Genetic Alliance and its collaborators launched the Free the Data movement last month as an extension of Sharing Clinical Reports, a project in which the University of California's Robert Nussbaum and other volunteers have been reaching out to cancer clinics and asking them to submit de-identified data from BRCA test reports (PGx Reporter 4/19/2013).

These data-sharing efforts are particularly necessary when it comes to BRCA testing, Nussbaum and others believe, because for almost two decades only one firm, Myriad Genetics, has provided BRCA testing. Seven years ago, the firm stopped sharing data on BRCA variants and their association to disease in an open-access repository, and began storing the information in a proprietary database (PGx Reporter 11/2/2012).

As such, other labs and researchers have limited knowledge about rare BRCA variants and their association to cancer. With efforts such as Sharing Clinical Reports and Free the Data, researchers and patient advocates are trying to collectively build up the knowledgebase around BRCA gene mutations, discouraging others in the life sciences field from storing genetic data as trade secrets, and speaking out against diagnostic monopolies in general.

"The Free the Data initiative comprises many laboratories and medical centers, from UCSF and Geisinger to the ICCG consortium, and data sharing of clinically relevant mutations is the main goal of the initiative," Hirsch said. "Syapse provides distributed, cloud-based software for managing, mining, and utilizing complex biomedical data, along with collaboration features, to enable sharing between all partners in the initiative and with the broader biomedical community."

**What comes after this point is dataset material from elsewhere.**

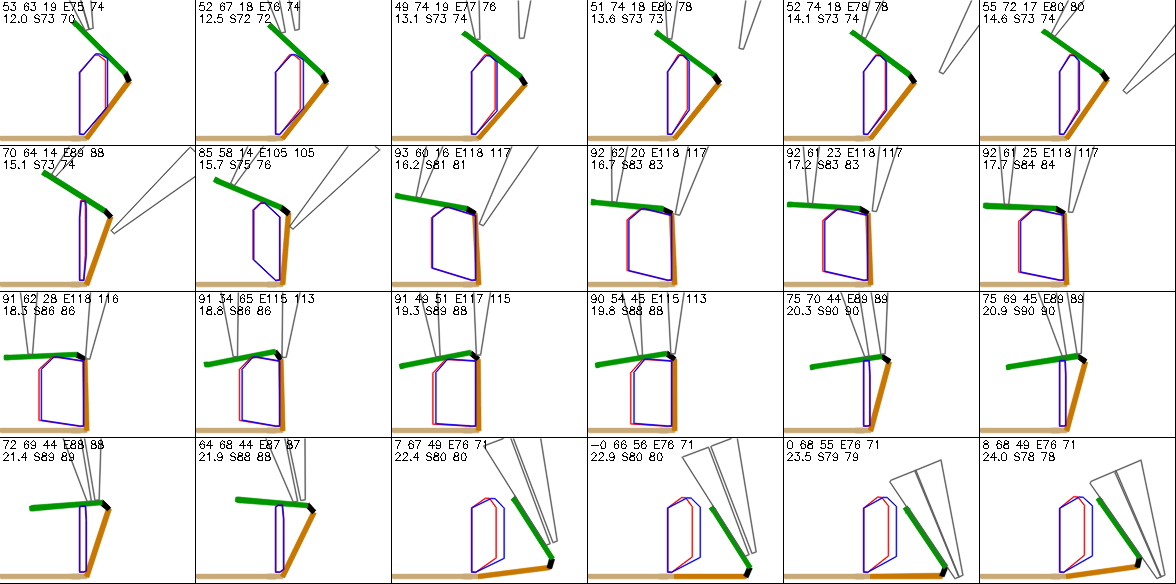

Genetic Alliance and the organizers of Free the Data have assured that patient privacy is not a point of concern in this initiative. Genetic data stored in ClinVar is de-identified. Through a privacy and permissions infrastructure, called "Registries for All," those who decide to participate through Free the Data can control who can access their information.

The privacy protections in Free the Data "enable individuals to submit their data and control exactly how each component of their data is viewed and used down to a very granular level," Hirsch said. "We will utilize each individual's privacy and permissions settings as captured in 'Registries for All' to define with whom each individual's data can be shared," for example, if the person wants to share their data "with Genetic Alliance only, with academic researchers but not companies, or with everyone."

Myriad has expressed concern, however, that sharing data in public projects could result in a privacy risk. In a June 20 letter published in the New York Times, Myriad CEO Peter Meldrum wrote the following: "We believe that medical decisions based on the interpretation of genetic data are crucial to the well-being of patients, and we know of numerous examples in which the clinical use of unregulated public databases has jeopardized patient safety or privacy. Patients alone should ultimately have the right to decide whether their personal genetic data is deposited into public or government databases. At Myriad, our policies emphasize patient privacy and safety through our regulated laboratory process."

Several studies have found that data privacy is a challenge and re-identification is possible in public sequencing projects that analyzed the whole genomes or exomes of individuals. However, ClinVar will store only variant data, which according to experts, doesn't carry the same privacy risks as storing whole genome or exome data.

Through Free the Data "we will only be storing variant level information, similar to what is in ClinVar, not the underlying sequence or whole genome or exome information," Hirsch noted.